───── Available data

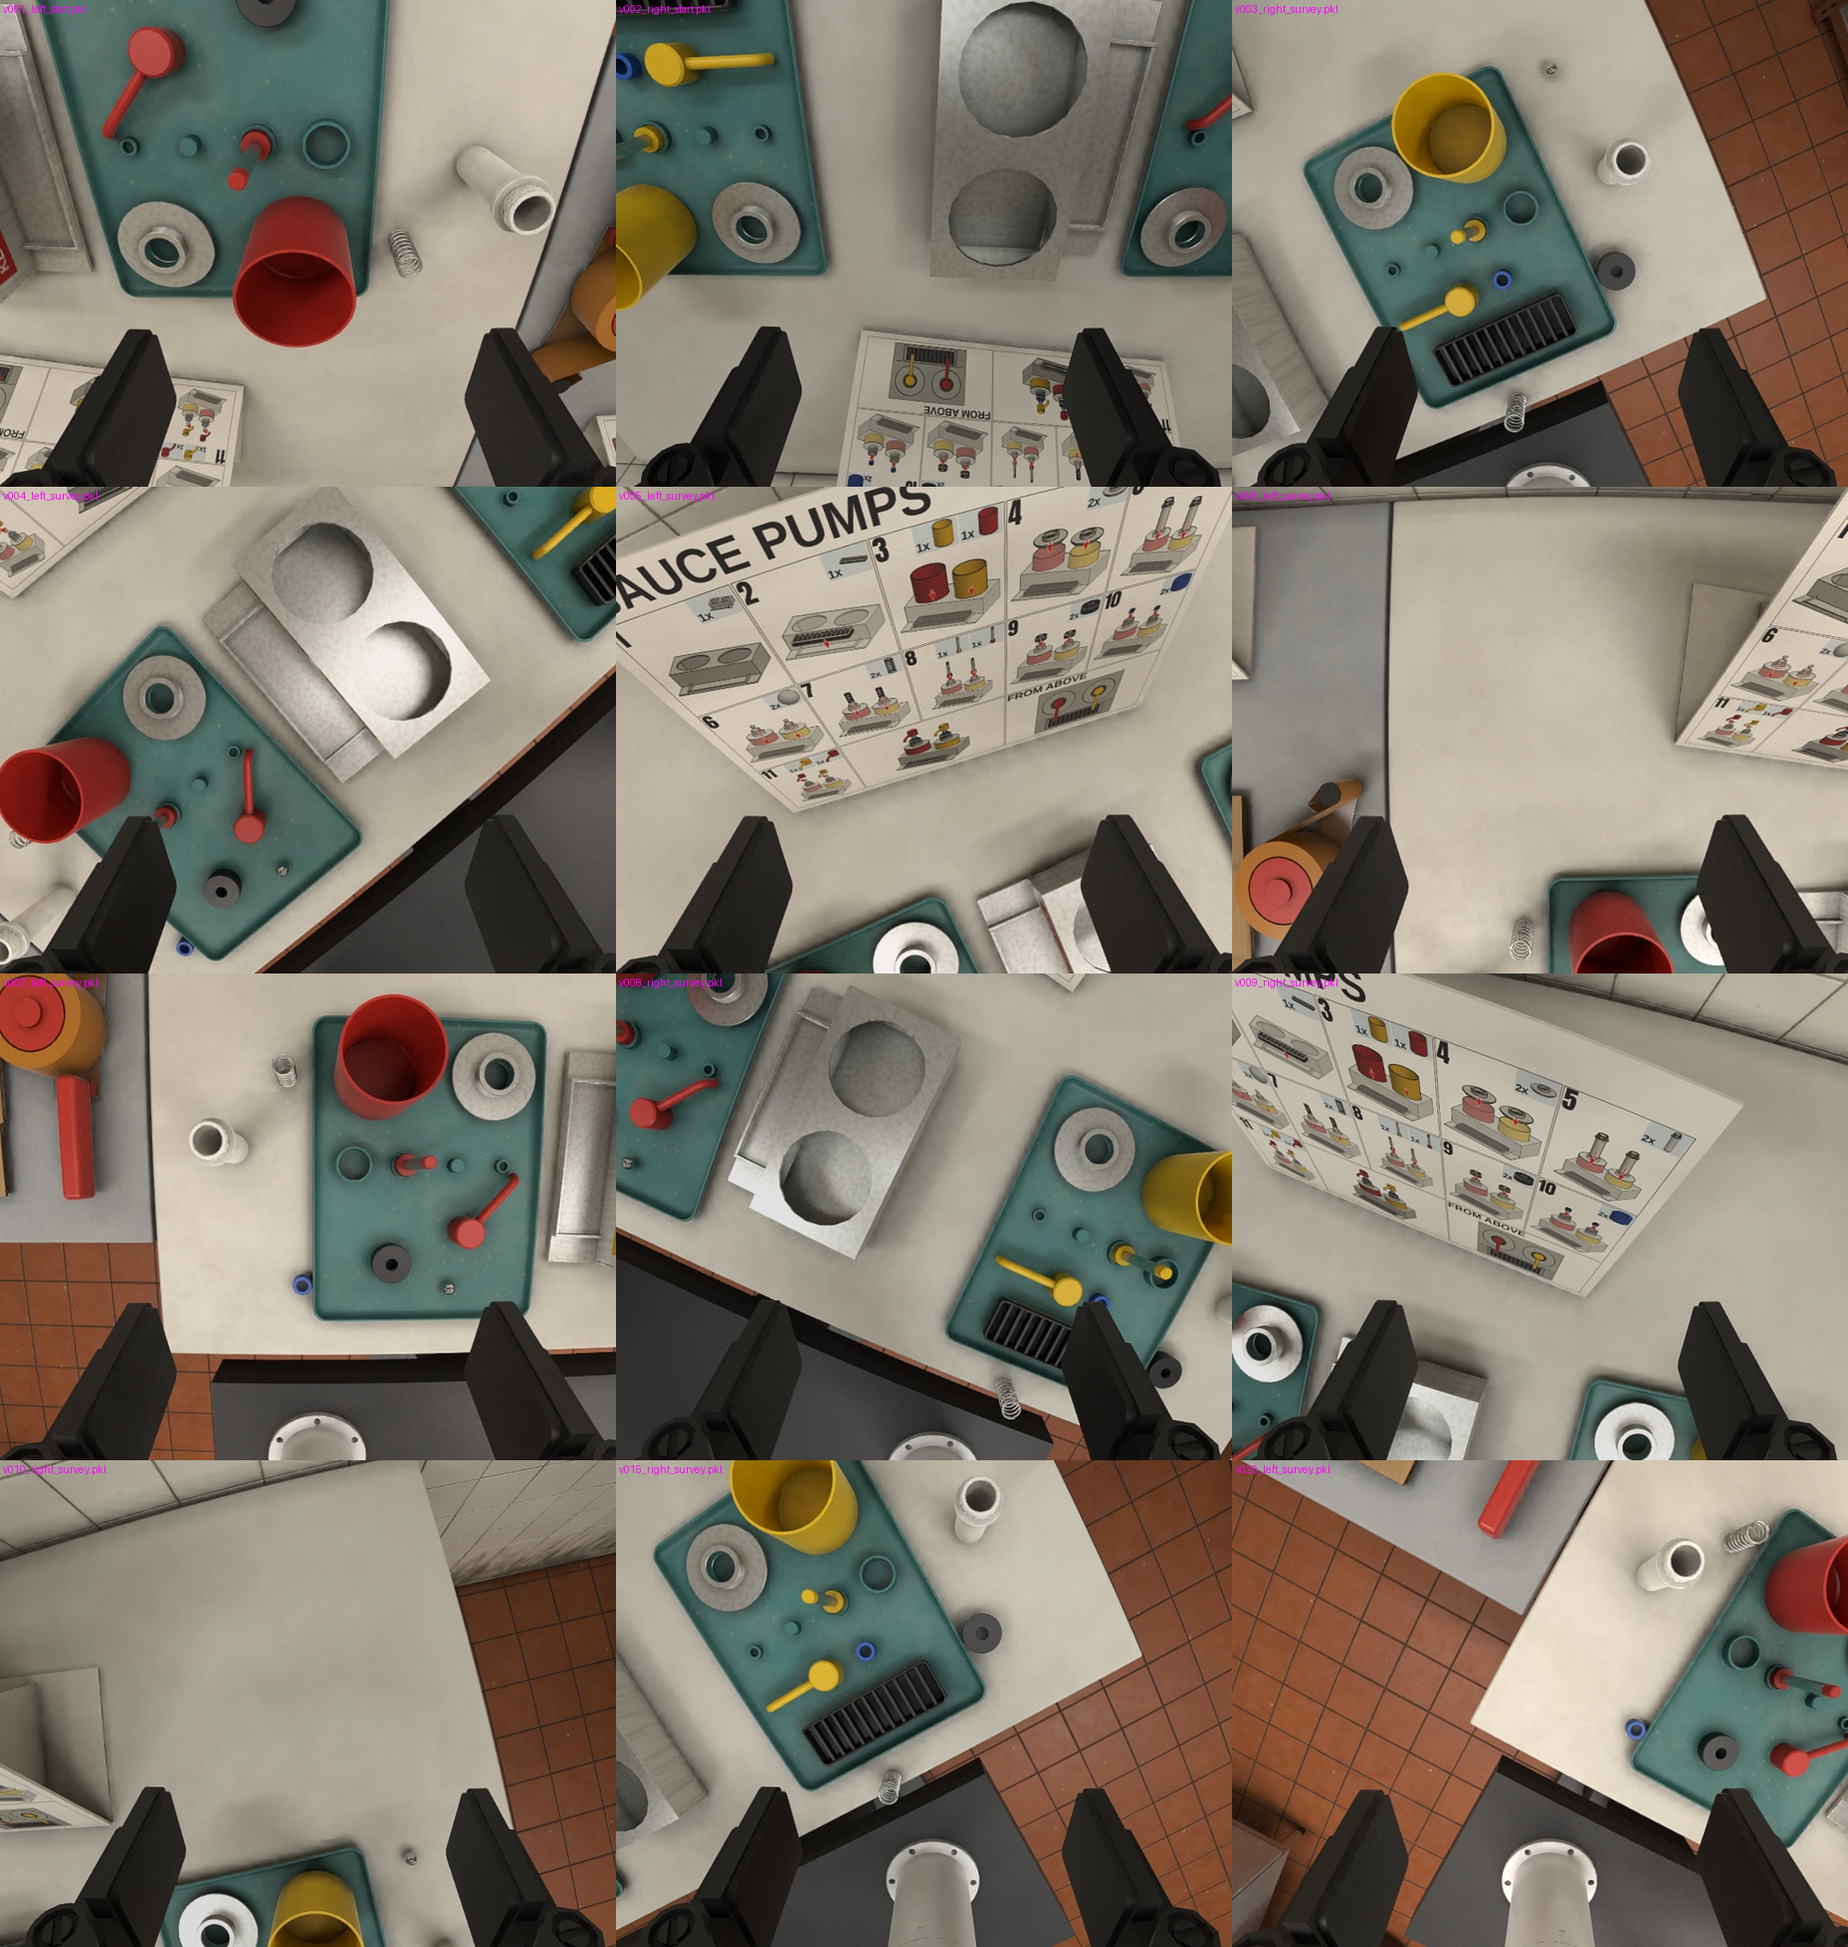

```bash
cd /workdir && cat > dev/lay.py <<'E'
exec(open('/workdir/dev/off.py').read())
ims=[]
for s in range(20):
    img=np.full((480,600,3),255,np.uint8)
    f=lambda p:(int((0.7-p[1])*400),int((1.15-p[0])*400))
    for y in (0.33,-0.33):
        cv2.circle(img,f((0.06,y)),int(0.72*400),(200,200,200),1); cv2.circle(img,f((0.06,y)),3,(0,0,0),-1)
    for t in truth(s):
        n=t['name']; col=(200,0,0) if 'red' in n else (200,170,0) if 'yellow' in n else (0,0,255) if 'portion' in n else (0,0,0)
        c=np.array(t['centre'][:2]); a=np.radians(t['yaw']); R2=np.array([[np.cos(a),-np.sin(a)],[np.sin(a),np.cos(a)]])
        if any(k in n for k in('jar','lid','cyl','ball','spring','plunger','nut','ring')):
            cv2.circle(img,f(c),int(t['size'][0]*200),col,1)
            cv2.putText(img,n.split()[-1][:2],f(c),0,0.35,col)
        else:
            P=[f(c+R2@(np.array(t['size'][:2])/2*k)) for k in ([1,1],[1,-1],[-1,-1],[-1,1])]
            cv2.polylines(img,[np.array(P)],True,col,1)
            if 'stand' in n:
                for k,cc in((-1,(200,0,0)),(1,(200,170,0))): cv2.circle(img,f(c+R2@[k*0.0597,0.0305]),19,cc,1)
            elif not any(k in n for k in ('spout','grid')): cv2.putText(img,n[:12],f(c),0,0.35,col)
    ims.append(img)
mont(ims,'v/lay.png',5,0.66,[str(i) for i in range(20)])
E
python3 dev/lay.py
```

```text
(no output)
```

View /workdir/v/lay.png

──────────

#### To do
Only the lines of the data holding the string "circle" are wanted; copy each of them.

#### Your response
        cv2.circle(img,f((0.06,y)),int(0.72*400),(200,200,200),1); cv2.circle(img,f((0.06,y)),3,(0,0,0),-1)
            cv2.circle(img,f(c),int(t['size'][0]*200),col,1)
                for k,cc in((-1,(200,0,0)),(1,(200,170,0))): cv2.circle(img,f(c+R2@[k*0.0597,0.0305]),19,cc,1)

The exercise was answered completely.